私たちは陰の家なのだ――幼い頃からそう言われて来た。私たちの仕事は消すことだ。そこにあった汚れを何もなかったように消し、そして消した人間の存在は悟られないように。そうして私たちの家は権力を持った人間たちに珍重され、繁栄して来た。どれだけ努力しても、その過程で命を落とすことがあっても、誰にも顧みられず忘れ去られていく。それが私たちの血族の宿命だった。
「でも、私はこの世界に私を残したい」
家の仕事になど興味はなかった。誰かの罪を消し浄め、清廉潔白に見せかけるための黒子になどなりたくはなかった。私が死んでしまった後に私の痕跡が何も残らなかったら、私がこの世界にいた意味がなくなってしまう気がしたのだ。
そして私は小説を書き始めた。その中で、私は怪異や都市伝説といったものに興味を持ち始めた。能力者が跋扈する中で、それは能力者が生まれる前に比べれば忘れられつつある存在だった。それでも人から人へ伝播していき形を鮮明にしていくメカニズムに私は興味を持った。
そして私は一つの計画を練った。私が誰もに忘れられる死を迎えたとき、私という怪異が人々の間に広がる方法を考えた。文芸部の部誌に出した話はその布石だった。ありそうだけれど存在しない怪談を作り出し、未来にこの学校の怪異について調べようとした人がいたときに必ずそれに行き着くように仕向けた。そしてもう一つ――私に必要だったのは協力者だ。
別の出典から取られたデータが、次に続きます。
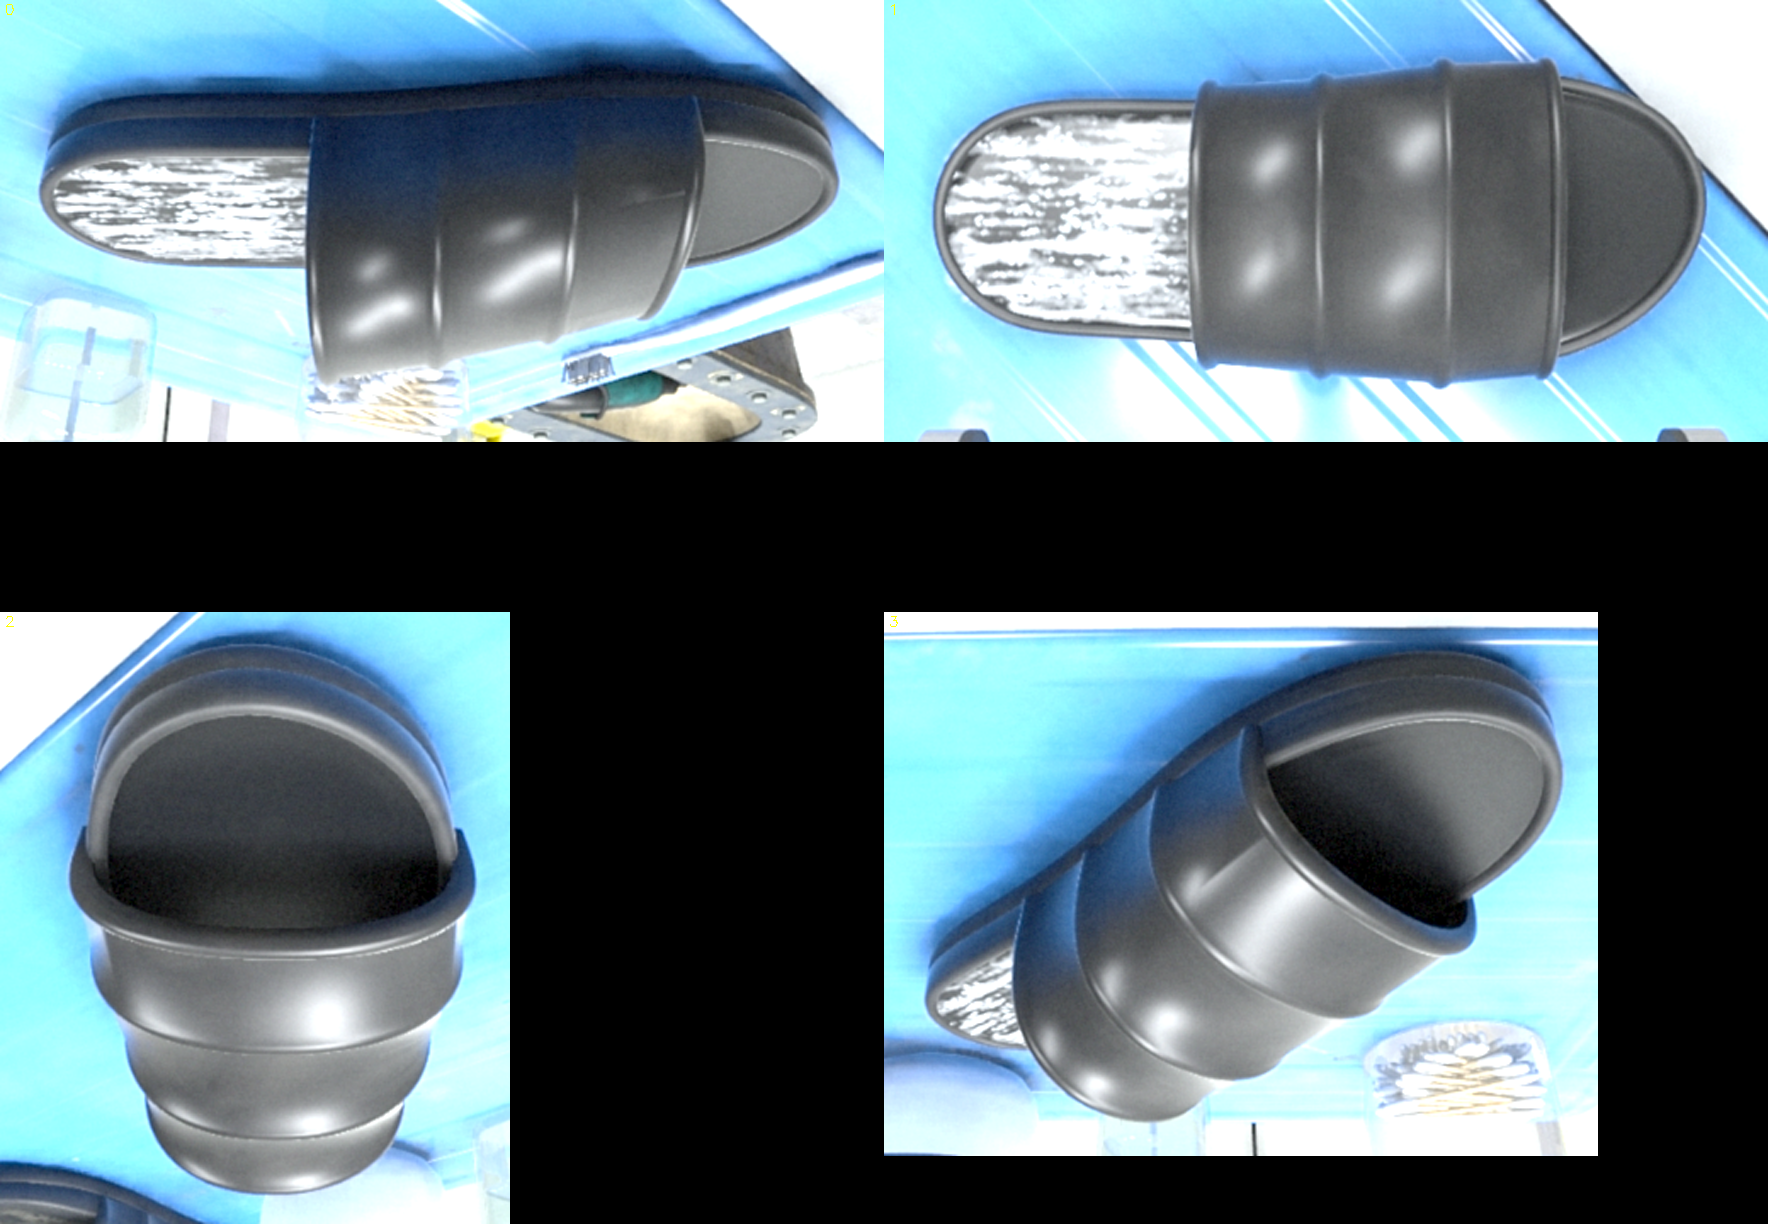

怪異となった私に理性というものが残っているかはわからない。だから私の目的を理解し実行してくれる人が必要だった。そしてその人物は身近にいた。私と同じ家に生まれ、同じように忘れられる運命を負った人。兄は私の計画を聞き、必ず実行すると約束してくれたのだ。
「まさかあんなに邪魔されるとは思わなかったよ」
兄が呟く。怪異として完全に完成するためには、誰かの犠牲が必要だ。怪異に殺されたという噂が広がらなければ、怪異としての力は弱いまま終わる。せっかくここまで成長させたのだ。あと少し。それがなかなか届かない。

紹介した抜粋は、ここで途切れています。